It's an uphill slog for Ben Bernanke trying to coax people to trust the banks when the banks don't even trust each other - although it doesn't appear to have deterred him in the least from extending the hand for further lashings of corporate welfare.
It was fitting that the US central banker delivered his first public policy speech in the city of Charles Dickens last night as his message was ''More please, Sir''.
Fiscal stimulus alone would not be enough to deliver a lasting US recovery, said Bernanke at the London School of Economics. The Government may need to inject more capital into the banks. The sheer burden of distressed assets on their balance sheets made it hard for them to lend and raise new capital, the poor dears.
Once again, indefatigueably, the world's top central banker has skirted around the central issue: trust. It's gone. And chucking more money at Wall Street began to look desperate many long months ago.
Cost balloons
On Goldman Sachs reckonings, the cost of the 2008 credit crisis, or GFC (Global Financial Crisis) as is its moniker, is $US4.6 trillion, and counting.
It has even surpassed the aggregate cost of the Marshall Plan, the Louisiana Purchase, the Race to the Moon, the Savings and Loans crisis, the Korean War, the New Deal, the Invasion of Iraq, the Vietnam War and Nasa combined. And that's inflation adjusted.
The only event which even comes close in terms of cost, says Goldman, is World War II, which cost $US288 billion, or $US3.6 trillion in inflation-adjusted terms and that lasted three years and nine months (for the Americans at least).
Of course, these figures ignore the fact that markets and asset prices had sailed to insane highs in an orgy of leverage which had peaked in late 2007. They are coming off a high base in other words. Too high a base.
Actual corporate write-offs world-wide now top $US1 trillion, while $US926 billion has been raised world-wide of which $US555 billion has been raised in the US.
Governments have stood in the breach. Taxpayers have funded bail-outs. And taxes will rise. In the wake of the Great Depression, the top tax rate in the US rose from 25% to 79% during the 1930s.
Running out of ammo
In the come year alone the US budget deficit is expected to rise to $US1.5 trillion to $US2 trillion and Bernanke has already exhausted his armoury on the monetary front. Since September 2007 rates have been hammered from 5.25% down to nearly zero. No more room to move.
Rates in Europe are heading rapidly in the same direction. The UK conceded its worse December retail figures on record last night.

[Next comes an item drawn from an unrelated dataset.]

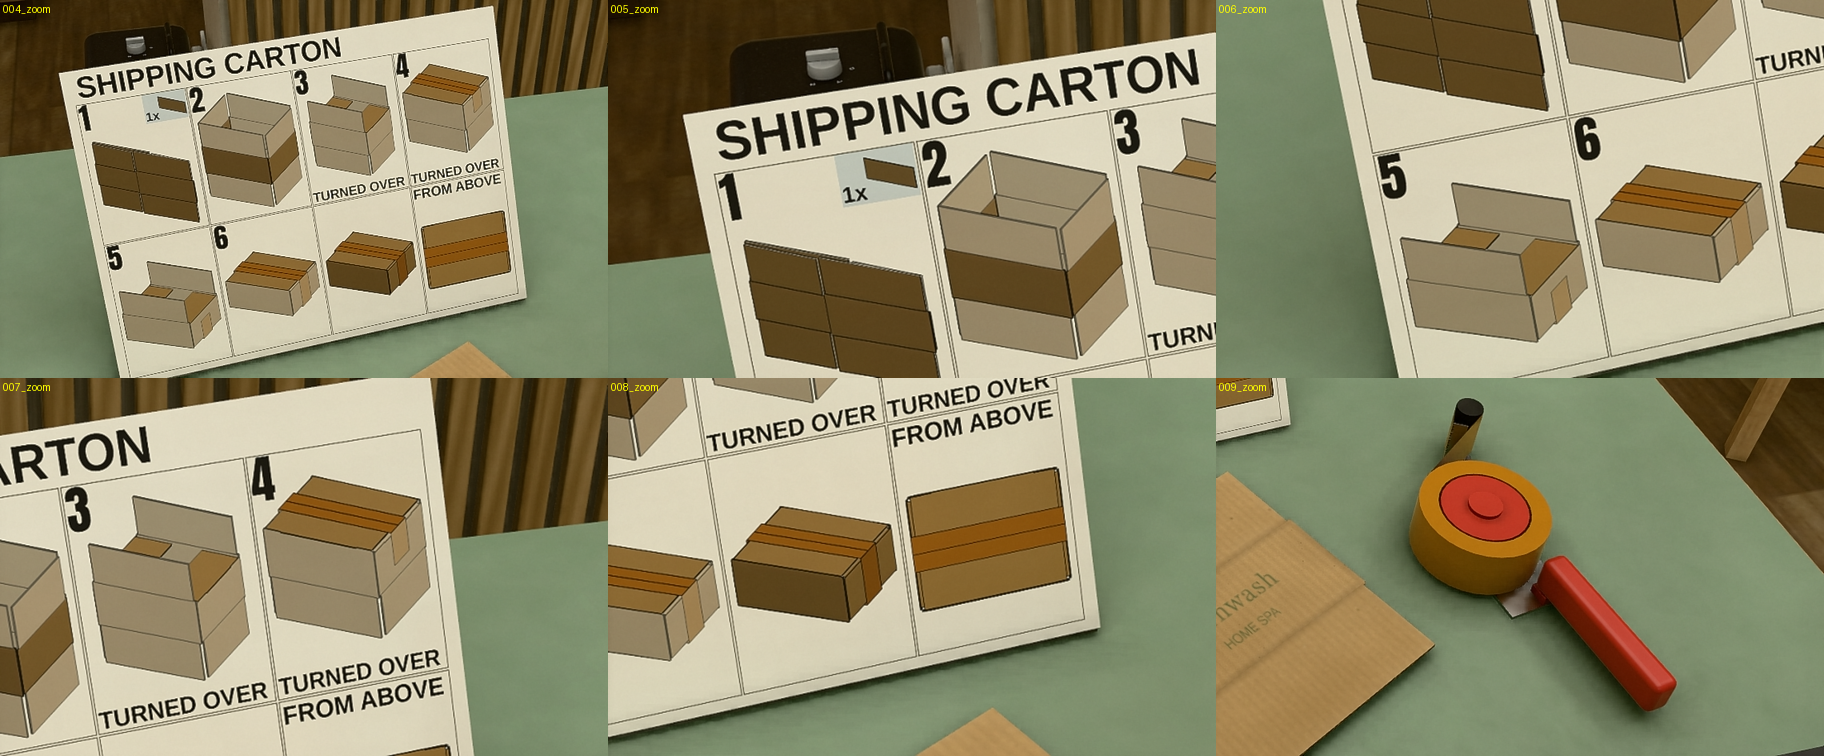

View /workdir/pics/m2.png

Bernanke may have to live up to his nickname, Helicopter Ben, by tossing crisp bills out of a chopper into town squares if he wants to fire up confidence again - because faith in the American financial system has fairly vanished.

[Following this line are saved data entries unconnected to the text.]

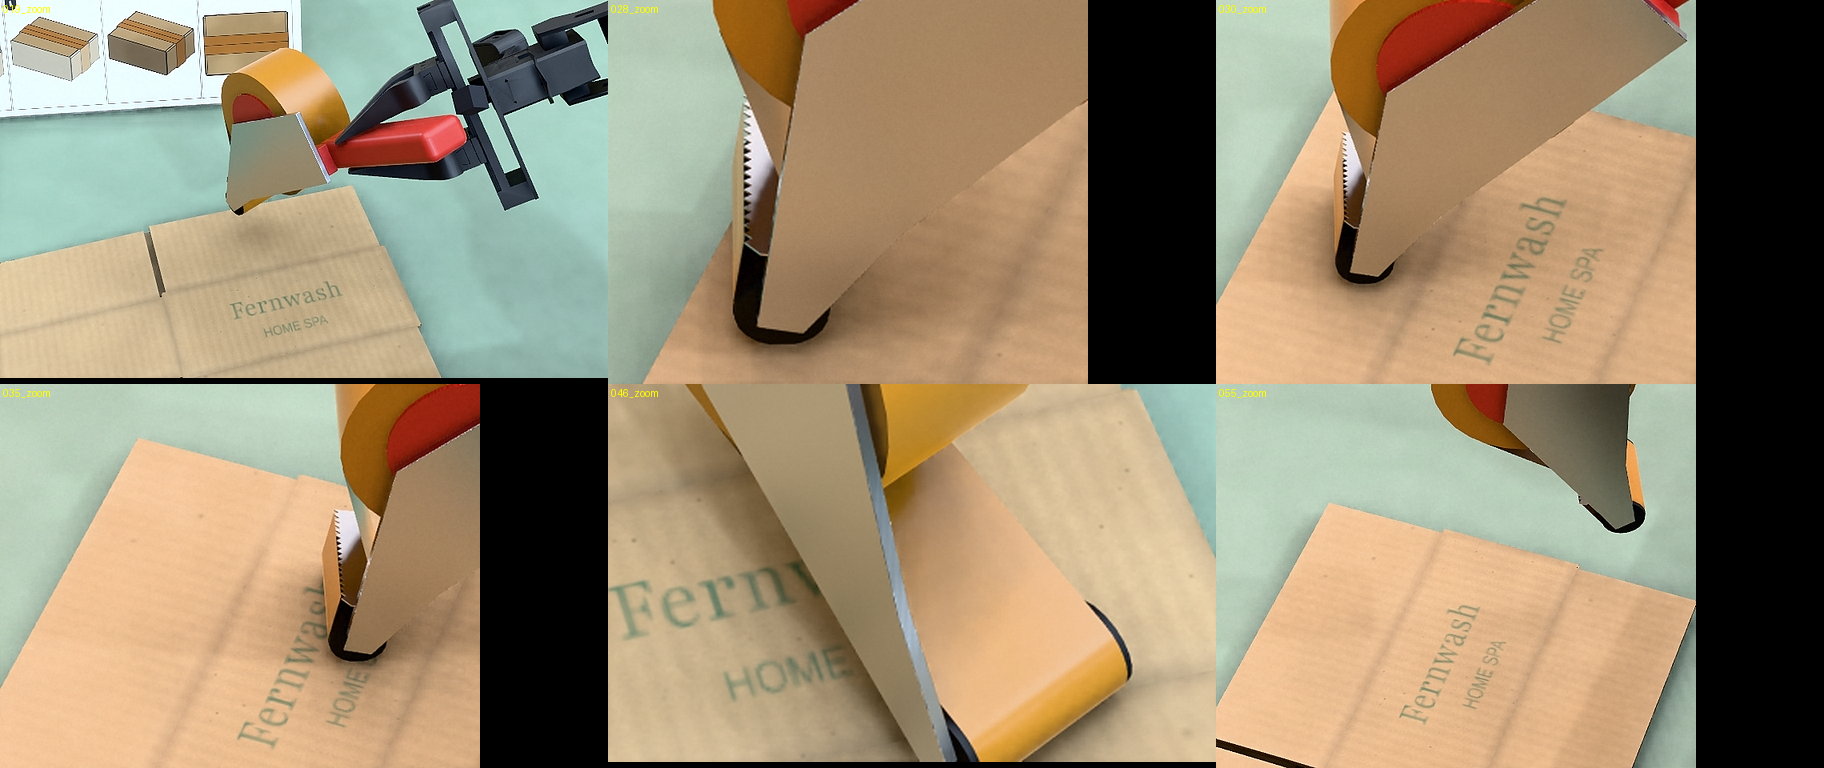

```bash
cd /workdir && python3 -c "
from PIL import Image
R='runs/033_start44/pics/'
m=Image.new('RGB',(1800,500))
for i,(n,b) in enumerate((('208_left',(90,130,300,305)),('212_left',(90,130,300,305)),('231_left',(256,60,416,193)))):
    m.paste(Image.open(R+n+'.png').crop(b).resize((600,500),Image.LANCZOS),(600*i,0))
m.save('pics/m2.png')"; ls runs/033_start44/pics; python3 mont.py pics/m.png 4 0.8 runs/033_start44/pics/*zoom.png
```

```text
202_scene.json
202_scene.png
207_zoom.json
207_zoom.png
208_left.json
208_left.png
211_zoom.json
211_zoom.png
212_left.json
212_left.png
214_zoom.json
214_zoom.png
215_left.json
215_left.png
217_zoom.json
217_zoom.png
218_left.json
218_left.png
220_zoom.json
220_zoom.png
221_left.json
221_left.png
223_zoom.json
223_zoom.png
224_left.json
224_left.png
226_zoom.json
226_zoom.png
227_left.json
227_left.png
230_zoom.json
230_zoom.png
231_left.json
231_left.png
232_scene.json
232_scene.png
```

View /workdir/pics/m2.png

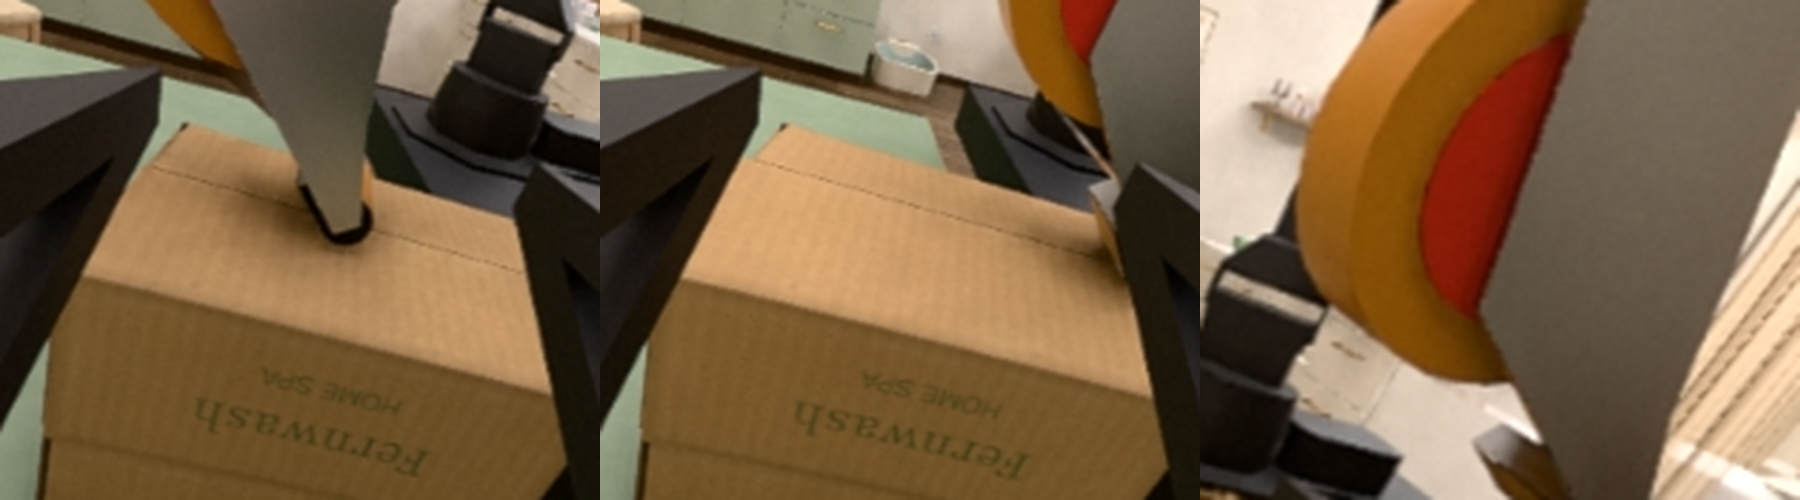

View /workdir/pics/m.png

And it was America, home of innovation and the free market, to which the rest of the world looked for confidence and leadership.
It is a horrible picture. Although equity prices, having dived more 40% last year, are surely closer to the bottom that the top, the economic fall-out would appear to have much further to go. That would suggest a period of capitulation now, stock markets in malaise.
Year of recrimination
If 2008 was truly the annus horribilis for world markets, 2009 is shaping as the year of recrimination. As falling economic growth makes life tougher for almost everybody, the blame will be liberally spread for corporate disasters.
A global glut of lawyers - they are already at plague proportions in Australia - will ensure a frenzy of corporate ambulance chasing. The cost will be immense.
Meanwhile, the regulators are bolting, sprightly, from the starting gates as the punters have gone, the betting slips flutter lonely in the breeze and horses are being cajoled into their floats for the trip home.